Toronto mayor maps out issues for housing meeting

TORONTO — Mayor John Tory says he plans to discuss Toronto’s lagging rental supply, a vacant property tax and the lack of real estate data when he meets Tuesday with the federal and Ontario finance ministers to consider solutions to the city’s dwindling housing affordability.

The meeting marks the first time that Tory, federal Finance Minister Bill Morneau and provincial Finance Minister Charles Sousa will meet in-person to discuss the issue.

“Probably one of the most important things we can do is stay in touch with each other on something that is as volatile and complicated as this issue,” Tory said in an interview Monday.

“You don’t want to cause undue upset in a marketplace, notwithstanding the deep concern people have about the affordability of housing.”

BMO chief economist Douglas Porter said he doesn’t expect any particular measures will be announced following the meeting, adding that any changes are more likely to be unveiled as part of the provincial budget next week.

For weeks, the accelerating pace of real estate prices in Canada’s largest city have alarmed and perplexed policy-makers.

The average price of a detached house in the Greater Toronto Area hit $1.21 million last month, climbing 33.4 per cent from a year ago, according to the latest data from the Toronto Real Estate Board.

The repercussions have been felt further afield, with price hikes spilling over into municipalities such as Hamilton, Barrie and St. Catharines as buyers find themselves priced out of Toronto.

Sousa is expected to address the issue in his budget. A number of measures have been floated as potential solutions, including taxing speculators and foreign buyers.

Last week, the head of the Bank of Canada warned of growing speculation in the Toronto housing market and said a correction there could reverberate in other parts of the country.

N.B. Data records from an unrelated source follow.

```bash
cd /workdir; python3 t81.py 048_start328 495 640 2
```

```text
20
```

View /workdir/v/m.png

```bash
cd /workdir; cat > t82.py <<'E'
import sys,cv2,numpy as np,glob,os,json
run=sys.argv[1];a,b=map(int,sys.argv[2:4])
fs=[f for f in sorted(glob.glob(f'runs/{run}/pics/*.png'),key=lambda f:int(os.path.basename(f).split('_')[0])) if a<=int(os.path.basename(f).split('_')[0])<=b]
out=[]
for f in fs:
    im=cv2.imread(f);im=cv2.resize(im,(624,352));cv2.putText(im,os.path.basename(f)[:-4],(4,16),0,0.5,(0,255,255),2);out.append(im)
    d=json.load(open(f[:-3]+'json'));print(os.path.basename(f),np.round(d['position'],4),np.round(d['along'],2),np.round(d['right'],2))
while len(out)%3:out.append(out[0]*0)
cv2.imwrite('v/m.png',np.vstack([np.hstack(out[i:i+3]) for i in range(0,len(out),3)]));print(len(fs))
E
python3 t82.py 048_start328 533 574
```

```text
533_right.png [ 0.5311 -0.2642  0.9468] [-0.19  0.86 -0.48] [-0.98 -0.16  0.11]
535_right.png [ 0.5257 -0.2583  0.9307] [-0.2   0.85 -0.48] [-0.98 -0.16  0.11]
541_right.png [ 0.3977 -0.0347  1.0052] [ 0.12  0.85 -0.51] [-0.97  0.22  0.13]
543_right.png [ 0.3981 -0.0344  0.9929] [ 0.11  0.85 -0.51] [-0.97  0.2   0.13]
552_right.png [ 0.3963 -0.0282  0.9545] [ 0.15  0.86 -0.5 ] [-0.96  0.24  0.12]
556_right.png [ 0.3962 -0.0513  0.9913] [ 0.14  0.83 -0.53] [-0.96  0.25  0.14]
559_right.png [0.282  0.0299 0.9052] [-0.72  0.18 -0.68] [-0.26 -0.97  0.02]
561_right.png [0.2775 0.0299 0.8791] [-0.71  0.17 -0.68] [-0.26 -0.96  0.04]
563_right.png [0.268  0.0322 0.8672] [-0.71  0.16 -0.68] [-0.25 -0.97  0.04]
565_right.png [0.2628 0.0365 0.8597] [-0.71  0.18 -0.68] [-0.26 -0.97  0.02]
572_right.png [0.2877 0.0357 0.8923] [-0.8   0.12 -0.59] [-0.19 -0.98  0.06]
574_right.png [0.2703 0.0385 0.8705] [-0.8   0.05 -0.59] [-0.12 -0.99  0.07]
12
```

Governor Stephen Poloz said the roughly 30 per cent increase in Toronto prices had “divorced” itself from economic fundamentals, cautioning that any market rising at such a pace is vulnerable to a correction.

A sizable real estate correction in a market with as much weight as Toronto could affect people’s expectations well beyond the city limits, he added.

Tory said he has had meetings with numerous housing experts and they all seem to have contradictory views about what to do. But one thing they see eye-to-eye on is evidence of speculation, he said.

“There’s fairly widespread agreement that there’s an element of speculation that’s found its way in to this marketplace,” said Tory, though he added that expert opinions differ on what is causing it and what should be done to address it.

In a letter to Sousa and Tory earlier this month, Morneau wrote that he convened the meeting to give them an opportunity to discuss ways to make housing in the Greater Toronto Area affordable and accessible over the long term.

Morneau’s office made the invitations to Sousa and Tory public, but if any new concrete measures arrive in the coming weeks, it will likely be up to Ontario and Toronto to do the heavy lifting.

Since taking office in late 2015, the federal government has twice taken steps in an effort to cool scorching housing markets, especially Toronto and Vancouver.

The federal changes have included a new requirement for 10 per cent minimum down payments on homes over $500,000 and stress tests on all insured mortgages to determine whether a borrower could still make payments if interest rates rise or their incomes decline.

Ottawa has also launched consultations on a policy that could see banks shoulder more of the risk for mortgage defaults.

But there’s concern that expansion of blunt federal tools that have cross-Canada reach could hurt less-worrisome markets.

For now, Morneau, a Toronto MP, is expected to keep the federal powder dry and proceed in the role of collaborator.

Spokespeople for both Morneau and Sousa said they expect the discussion to be productive and look forward to exchanging ideas.